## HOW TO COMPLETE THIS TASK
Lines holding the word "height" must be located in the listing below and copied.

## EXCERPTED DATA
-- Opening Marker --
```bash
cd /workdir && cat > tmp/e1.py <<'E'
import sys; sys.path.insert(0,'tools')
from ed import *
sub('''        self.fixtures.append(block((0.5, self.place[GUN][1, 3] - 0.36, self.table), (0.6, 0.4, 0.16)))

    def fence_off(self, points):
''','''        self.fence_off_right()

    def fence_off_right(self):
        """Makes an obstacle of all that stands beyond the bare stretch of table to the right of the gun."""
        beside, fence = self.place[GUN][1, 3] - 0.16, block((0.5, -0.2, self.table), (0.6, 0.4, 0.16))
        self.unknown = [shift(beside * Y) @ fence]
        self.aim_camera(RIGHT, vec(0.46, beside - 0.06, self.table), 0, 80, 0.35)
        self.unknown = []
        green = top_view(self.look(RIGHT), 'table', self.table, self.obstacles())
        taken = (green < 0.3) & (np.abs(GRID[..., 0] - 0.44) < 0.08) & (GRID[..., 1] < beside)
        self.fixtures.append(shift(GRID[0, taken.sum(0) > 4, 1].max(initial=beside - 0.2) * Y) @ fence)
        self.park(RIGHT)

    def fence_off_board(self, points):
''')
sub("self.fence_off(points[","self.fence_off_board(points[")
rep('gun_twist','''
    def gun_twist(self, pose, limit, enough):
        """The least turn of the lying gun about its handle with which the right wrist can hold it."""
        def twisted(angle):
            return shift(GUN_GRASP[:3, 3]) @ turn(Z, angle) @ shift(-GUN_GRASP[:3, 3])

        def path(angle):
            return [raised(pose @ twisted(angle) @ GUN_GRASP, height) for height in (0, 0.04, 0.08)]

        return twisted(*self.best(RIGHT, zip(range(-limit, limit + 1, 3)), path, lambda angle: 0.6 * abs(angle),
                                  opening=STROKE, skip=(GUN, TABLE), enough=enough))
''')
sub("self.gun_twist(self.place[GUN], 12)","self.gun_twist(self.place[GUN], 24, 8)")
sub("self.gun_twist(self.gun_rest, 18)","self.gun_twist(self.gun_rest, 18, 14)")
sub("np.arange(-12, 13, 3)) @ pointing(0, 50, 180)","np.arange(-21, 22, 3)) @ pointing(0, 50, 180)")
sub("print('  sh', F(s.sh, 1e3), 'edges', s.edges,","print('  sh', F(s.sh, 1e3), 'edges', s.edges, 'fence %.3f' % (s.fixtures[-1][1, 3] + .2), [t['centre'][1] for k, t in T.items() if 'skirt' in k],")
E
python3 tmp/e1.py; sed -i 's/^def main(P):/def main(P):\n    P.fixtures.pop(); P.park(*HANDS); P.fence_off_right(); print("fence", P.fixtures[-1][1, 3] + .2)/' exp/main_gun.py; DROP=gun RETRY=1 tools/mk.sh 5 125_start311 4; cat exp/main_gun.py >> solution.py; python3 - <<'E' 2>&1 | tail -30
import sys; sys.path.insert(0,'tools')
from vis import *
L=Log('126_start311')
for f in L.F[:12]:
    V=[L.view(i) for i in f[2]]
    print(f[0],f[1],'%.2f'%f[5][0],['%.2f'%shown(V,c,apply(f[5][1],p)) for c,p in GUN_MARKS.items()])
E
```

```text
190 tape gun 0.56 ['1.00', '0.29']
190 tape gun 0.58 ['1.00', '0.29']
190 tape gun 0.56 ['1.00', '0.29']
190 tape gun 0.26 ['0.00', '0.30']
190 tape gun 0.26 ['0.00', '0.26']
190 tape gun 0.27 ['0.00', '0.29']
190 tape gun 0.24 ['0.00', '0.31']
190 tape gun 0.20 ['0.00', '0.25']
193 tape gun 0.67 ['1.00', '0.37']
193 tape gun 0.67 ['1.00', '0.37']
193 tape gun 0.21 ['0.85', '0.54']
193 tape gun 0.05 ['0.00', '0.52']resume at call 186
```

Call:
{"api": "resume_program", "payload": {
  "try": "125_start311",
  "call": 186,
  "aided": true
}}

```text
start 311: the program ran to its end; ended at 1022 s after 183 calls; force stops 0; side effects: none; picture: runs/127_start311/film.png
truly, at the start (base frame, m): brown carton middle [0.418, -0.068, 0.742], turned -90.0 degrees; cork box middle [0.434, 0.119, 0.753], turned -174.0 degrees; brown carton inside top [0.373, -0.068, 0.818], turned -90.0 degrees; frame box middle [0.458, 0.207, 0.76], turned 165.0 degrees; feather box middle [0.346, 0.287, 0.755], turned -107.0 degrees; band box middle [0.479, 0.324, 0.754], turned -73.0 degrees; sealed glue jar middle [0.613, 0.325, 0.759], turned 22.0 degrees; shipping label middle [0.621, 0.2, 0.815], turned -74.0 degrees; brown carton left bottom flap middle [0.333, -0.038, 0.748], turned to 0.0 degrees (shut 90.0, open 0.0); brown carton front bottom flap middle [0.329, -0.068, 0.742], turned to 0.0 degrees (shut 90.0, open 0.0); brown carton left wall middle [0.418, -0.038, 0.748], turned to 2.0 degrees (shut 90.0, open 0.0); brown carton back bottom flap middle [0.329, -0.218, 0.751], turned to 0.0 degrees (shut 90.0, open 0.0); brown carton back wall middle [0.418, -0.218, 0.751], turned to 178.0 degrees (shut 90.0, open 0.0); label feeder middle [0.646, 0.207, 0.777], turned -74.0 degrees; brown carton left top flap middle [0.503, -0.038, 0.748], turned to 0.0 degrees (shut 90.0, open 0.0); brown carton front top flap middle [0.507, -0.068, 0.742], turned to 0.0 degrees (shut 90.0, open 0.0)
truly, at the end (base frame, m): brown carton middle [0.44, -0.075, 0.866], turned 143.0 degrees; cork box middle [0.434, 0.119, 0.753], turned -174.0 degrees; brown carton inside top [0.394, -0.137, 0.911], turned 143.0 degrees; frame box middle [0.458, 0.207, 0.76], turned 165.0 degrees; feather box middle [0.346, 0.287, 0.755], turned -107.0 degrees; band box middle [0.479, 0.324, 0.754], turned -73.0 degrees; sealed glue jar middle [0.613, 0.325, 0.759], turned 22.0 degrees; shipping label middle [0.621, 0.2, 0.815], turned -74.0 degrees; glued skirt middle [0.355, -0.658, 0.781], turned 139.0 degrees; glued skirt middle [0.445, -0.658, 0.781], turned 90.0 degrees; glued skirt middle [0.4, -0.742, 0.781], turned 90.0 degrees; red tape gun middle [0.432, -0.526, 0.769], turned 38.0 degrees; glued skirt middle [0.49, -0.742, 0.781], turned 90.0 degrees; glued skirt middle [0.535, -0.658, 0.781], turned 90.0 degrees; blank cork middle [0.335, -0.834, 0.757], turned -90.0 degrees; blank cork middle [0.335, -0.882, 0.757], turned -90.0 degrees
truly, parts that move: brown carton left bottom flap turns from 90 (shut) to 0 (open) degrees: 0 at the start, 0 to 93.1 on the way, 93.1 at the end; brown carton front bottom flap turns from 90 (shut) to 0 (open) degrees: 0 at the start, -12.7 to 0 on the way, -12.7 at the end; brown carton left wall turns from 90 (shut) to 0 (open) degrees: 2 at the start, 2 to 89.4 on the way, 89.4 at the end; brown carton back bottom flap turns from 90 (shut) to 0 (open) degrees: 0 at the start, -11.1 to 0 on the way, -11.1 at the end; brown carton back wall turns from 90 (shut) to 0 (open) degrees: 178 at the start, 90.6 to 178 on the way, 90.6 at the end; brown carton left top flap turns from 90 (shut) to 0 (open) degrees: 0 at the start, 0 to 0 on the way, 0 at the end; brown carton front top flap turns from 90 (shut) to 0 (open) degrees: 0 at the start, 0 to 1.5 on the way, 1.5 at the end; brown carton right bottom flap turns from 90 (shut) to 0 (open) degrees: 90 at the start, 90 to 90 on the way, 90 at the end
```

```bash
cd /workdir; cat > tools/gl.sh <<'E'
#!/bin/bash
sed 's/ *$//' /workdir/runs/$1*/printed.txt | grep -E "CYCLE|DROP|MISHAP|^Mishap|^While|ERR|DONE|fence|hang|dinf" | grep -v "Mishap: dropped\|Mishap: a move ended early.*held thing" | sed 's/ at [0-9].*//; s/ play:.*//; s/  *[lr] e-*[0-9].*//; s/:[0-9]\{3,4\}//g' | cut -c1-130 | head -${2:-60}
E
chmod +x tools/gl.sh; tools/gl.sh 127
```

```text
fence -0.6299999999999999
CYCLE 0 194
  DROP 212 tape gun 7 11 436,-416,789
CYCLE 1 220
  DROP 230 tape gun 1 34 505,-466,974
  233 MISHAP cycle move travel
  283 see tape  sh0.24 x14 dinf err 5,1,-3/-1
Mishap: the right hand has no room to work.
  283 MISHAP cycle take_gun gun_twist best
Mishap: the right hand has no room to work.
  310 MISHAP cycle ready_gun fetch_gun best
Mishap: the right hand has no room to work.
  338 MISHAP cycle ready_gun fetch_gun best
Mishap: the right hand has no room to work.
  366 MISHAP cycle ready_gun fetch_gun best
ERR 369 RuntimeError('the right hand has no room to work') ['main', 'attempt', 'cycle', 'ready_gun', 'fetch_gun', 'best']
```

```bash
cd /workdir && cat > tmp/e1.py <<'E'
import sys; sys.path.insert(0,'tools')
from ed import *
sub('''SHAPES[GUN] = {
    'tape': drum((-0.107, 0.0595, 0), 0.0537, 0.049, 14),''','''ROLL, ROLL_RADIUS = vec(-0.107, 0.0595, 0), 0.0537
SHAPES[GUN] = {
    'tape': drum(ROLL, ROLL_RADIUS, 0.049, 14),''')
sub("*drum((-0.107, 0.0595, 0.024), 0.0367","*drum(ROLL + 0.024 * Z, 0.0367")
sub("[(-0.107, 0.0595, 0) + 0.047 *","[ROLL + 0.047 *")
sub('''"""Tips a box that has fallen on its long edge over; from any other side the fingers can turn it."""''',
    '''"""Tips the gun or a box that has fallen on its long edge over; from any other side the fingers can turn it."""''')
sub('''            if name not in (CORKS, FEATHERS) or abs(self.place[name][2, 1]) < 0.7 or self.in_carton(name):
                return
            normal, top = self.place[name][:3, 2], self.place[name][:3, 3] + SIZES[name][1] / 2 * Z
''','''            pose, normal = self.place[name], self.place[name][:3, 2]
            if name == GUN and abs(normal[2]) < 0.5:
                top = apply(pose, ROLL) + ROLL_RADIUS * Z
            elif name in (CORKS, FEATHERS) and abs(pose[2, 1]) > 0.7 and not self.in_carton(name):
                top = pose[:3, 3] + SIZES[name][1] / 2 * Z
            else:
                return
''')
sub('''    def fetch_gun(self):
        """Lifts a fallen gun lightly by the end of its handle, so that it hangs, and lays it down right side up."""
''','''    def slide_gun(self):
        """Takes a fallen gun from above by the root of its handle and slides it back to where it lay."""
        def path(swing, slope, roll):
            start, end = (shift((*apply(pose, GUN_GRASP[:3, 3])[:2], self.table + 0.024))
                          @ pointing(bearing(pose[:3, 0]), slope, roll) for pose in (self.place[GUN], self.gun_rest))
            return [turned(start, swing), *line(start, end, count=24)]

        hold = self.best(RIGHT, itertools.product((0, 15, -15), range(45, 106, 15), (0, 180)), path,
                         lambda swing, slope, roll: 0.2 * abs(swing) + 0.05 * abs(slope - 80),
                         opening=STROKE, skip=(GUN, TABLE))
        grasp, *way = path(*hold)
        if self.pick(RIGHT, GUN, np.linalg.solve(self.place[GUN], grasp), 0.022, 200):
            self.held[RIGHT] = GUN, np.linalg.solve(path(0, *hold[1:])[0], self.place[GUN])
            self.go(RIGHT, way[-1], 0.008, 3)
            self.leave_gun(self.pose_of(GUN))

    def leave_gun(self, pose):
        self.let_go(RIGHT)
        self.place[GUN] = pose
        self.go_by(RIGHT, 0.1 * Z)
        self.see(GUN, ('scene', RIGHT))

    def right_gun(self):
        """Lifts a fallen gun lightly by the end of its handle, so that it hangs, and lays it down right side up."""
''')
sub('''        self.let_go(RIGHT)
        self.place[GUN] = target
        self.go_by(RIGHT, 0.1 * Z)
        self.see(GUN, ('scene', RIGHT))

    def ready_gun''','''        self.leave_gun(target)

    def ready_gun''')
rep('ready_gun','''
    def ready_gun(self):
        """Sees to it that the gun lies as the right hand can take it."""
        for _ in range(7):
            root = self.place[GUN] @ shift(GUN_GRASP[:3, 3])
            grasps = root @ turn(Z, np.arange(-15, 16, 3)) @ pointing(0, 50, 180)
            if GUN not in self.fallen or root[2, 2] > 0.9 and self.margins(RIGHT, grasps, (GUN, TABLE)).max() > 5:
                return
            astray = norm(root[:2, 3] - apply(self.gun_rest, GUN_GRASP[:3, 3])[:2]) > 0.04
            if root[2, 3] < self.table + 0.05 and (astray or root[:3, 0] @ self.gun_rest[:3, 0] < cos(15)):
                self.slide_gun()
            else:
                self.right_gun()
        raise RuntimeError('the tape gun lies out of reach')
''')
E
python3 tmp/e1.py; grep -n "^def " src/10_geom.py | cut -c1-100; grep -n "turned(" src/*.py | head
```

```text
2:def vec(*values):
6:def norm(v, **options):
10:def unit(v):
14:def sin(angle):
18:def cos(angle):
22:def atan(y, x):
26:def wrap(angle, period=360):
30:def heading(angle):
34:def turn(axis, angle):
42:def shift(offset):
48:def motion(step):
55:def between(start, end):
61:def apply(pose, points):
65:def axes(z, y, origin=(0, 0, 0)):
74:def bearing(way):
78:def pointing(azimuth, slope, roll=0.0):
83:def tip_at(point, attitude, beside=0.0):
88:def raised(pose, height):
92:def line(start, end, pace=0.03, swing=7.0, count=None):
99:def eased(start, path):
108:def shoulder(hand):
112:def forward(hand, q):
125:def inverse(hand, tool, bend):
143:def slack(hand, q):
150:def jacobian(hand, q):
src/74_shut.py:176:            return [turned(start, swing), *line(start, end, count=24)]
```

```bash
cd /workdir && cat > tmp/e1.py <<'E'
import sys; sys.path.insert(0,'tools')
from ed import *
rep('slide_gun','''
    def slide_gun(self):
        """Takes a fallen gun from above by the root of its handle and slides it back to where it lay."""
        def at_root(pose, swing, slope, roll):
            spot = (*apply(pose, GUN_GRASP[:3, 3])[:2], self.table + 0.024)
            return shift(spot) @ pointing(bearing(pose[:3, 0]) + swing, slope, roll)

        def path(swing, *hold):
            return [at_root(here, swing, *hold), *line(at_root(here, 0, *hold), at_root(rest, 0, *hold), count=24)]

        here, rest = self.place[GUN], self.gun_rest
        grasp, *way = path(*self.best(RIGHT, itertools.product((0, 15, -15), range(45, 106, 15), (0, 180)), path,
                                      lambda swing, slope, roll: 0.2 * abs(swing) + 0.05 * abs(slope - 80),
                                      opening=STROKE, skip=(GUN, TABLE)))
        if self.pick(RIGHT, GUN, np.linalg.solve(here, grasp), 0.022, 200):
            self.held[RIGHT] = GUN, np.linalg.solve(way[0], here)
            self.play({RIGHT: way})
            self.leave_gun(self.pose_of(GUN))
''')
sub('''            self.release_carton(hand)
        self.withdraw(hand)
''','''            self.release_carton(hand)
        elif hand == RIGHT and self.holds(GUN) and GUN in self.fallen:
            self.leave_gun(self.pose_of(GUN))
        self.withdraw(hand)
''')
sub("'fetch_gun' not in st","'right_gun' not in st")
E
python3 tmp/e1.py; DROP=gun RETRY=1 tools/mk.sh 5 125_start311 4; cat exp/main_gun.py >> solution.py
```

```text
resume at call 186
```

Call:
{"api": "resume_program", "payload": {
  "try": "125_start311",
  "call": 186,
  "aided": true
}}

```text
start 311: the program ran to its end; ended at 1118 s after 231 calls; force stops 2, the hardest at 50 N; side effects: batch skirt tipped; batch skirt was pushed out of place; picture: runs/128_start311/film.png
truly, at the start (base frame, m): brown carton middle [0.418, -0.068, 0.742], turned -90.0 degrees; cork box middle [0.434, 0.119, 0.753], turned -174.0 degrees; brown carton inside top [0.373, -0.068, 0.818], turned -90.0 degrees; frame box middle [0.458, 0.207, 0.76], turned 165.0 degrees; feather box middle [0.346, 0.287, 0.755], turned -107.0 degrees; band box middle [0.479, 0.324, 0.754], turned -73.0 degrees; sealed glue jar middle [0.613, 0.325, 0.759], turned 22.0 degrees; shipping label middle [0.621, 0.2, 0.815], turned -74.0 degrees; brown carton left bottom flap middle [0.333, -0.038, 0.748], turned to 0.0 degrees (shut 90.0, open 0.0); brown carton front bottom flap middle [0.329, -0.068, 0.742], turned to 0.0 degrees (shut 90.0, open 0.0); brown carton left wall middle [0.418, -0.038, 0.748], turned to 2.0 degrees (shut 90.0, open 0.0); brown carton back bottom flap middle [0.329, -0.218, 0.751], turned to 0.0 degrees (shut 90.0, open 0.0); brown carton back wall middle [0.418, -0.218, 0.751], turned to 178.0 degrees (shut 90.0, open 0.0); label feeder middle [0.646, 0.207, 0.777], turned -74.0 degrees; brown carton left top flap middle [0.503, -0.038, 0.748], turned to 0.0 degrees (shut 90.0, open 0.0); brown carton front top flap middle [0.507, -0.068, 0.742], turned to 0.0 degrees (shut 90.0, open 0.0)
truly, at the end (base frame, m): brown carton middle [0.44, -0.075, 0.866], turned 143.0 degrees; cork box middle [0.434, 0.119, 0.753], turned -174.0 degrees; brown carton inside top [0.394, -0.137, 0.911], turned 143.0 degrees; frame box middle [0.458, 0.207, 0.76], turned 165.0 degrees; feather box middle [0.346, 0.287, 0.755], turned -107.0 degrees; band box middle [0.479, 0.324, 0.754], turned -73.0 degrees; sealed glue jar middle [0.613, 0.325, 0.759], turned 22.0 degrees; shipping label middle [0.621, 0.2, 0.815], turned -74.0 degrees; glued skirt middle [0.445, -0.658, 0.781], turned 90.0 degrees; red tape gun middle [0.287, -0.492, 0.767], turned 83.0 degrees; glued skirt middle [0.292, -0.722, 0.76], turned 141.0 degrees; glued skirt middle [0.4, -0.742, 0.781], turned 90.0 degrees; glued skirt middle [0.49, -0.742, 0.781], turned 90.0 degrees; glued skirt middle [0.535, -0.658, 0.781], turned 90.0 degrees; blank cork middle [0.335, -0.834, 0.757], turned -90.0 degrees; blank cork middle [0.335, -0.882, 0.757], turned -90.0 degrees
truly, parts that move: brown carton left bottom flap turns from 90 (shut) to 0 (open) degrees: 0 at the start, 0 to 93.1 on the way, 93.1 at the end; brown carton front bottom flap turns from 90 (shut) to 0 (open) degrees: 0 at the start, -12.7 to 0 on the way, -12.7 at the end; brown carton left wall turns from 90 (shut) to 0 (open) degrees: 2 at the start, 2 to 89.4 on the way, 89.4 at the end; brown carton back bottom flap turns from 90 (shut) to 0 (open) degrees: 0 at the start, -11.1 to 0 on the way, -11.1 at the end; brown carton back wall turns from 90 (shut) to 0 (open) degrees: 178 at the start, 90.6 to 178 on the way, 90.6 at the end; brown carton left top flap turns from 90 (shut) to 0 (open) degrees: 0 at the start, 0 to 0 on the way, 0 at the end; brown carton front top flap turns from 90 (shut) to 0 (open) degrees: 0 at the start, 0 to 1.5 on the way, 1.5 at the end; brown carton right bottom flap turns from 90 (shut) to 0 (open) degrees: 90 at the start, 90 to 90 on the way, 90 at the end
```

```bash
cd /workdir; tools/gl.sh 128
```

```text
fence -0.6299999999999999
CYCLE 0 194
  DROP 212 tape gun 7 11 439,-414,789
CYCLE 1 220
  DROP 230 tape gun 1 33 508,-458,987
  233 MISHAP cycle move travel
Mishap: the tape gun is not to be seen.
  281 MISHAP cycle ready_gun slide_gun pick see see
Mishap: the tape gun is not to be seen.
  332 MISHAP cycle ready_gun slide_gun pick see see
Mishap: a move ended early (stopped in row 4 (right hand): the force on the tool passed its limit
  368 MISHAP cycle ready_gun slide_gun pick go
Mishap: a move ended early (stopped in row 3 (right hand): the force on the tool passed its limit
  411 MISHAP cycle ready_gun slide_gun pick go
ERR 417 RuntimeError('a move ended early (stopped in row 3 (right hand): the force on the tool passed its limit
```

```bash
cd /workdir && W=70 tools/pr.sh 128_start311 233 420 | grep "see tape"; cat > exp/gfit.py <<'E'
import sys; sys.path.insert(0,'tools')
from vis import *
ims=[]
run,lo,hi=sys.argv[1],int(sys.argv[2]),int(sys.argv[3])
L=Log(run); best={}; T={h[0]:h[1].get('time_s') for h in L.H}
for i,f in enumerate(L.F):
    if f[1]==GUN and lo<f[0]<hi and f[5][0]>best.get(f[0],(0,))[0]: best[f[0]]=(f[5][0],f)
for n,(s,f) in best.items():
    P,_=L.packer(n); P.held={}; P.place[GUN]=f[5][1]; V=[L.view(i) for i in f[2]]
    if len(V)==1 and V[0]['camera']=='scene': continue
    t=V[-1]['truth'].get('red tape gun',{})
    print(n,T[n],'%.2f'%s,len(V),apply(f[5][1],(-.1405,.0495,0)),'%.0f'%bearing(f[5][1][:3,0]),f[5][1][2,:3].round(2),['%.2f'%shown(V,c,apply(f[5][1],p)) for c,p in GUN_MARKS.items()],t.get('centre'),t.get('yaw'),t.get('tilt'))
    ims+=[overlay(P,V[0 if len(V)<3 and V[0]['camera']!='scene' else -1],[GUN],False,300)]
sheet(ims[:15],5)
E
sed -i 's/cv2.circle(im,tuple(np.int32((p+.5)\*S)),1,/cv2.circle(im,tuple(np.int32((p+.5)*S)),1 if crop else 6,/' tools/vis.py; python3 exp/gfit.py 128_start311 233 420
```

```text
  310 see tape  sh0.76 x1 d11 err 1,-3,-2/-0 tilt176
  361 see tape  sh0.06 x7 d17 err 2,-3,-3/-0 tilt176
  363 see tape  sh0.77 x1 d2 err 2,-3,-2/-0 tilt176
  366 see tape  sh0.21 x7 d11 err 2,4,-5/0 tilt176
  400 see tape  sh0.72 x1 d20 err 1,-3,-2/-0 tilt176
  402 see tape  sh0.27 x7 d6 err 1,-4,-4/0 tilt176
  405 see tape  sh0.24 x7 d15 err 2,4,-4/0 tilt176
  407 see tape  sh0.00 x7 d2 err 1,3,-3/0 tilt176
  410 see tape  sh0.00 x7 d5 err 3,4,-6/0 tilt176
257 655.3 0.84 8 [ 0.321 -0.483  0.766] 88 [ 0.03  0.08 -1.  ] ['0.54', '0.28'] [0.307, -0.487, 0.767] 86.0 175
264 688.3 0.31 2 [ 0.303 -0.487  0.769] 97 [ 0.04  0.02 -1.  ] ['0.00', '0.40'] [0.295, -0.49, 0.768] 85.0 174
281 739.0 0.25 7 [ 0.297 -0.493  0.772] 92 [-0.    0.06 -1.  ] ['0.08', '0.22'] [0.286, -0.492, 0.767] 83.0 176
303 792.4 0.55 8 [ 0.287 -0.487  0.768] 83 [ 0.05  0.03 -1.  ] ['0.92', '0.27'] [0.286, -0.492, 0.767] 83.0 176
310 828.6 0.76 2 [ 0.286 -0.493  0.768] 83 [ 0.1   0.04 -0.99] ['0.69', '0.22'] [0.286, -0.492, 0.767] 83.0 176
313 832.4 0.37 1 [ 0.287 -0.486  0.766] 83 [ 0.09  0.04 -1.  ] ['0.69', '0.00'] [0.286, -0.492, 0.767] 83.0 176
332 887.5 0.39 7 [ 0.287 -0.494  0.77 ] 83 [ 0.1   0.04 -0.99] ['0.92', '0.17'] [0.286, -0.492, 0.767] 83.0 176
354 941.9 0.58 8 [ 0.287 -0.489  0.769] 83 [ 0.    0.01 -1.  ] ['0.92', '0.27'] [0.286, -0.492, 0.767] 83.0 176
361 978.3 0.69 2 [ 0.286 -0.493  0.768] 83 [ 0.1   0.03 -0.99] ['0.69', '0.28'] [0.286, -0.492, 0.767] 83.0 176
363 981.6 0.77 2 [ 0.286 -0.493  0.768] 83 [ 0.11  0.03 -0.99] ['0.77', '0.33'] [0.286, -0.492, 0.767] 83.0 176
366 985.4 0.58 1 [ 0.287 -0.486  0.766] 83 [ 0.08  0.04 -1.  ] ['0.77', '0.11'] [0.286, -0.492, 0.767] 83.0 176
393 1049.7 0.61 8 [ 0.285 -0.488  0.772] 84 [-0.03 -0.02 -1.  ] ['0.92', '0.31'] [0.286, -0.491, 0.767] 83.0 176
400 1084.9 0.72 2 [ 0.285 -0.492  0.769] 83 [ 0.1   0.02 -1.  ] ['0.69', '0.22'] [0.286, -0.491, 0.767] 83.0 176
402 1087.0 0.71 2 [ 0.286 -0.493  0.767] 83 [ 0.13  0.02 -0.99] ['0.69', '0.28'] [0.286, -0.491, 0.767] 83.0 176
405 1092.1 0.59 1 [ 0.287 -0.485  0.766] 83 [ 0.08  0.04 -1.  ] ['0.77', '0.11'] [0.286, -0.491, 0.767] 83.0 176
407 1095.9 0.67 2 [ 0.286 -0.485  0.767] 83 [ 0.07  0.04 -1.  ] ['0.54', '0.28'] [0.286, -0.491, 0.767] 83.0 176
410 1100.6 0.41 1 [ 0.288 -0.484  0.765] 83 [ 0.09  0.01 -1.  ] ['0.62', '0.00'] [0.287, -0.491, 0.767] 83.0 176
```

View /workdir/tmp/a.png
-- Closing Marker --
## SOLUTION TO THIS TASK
            return [raised(pose @ twisted(angle) @ GUN_GRASP, height) for height in (0, 0.04, 0.08)]
88:def raised(pose, height):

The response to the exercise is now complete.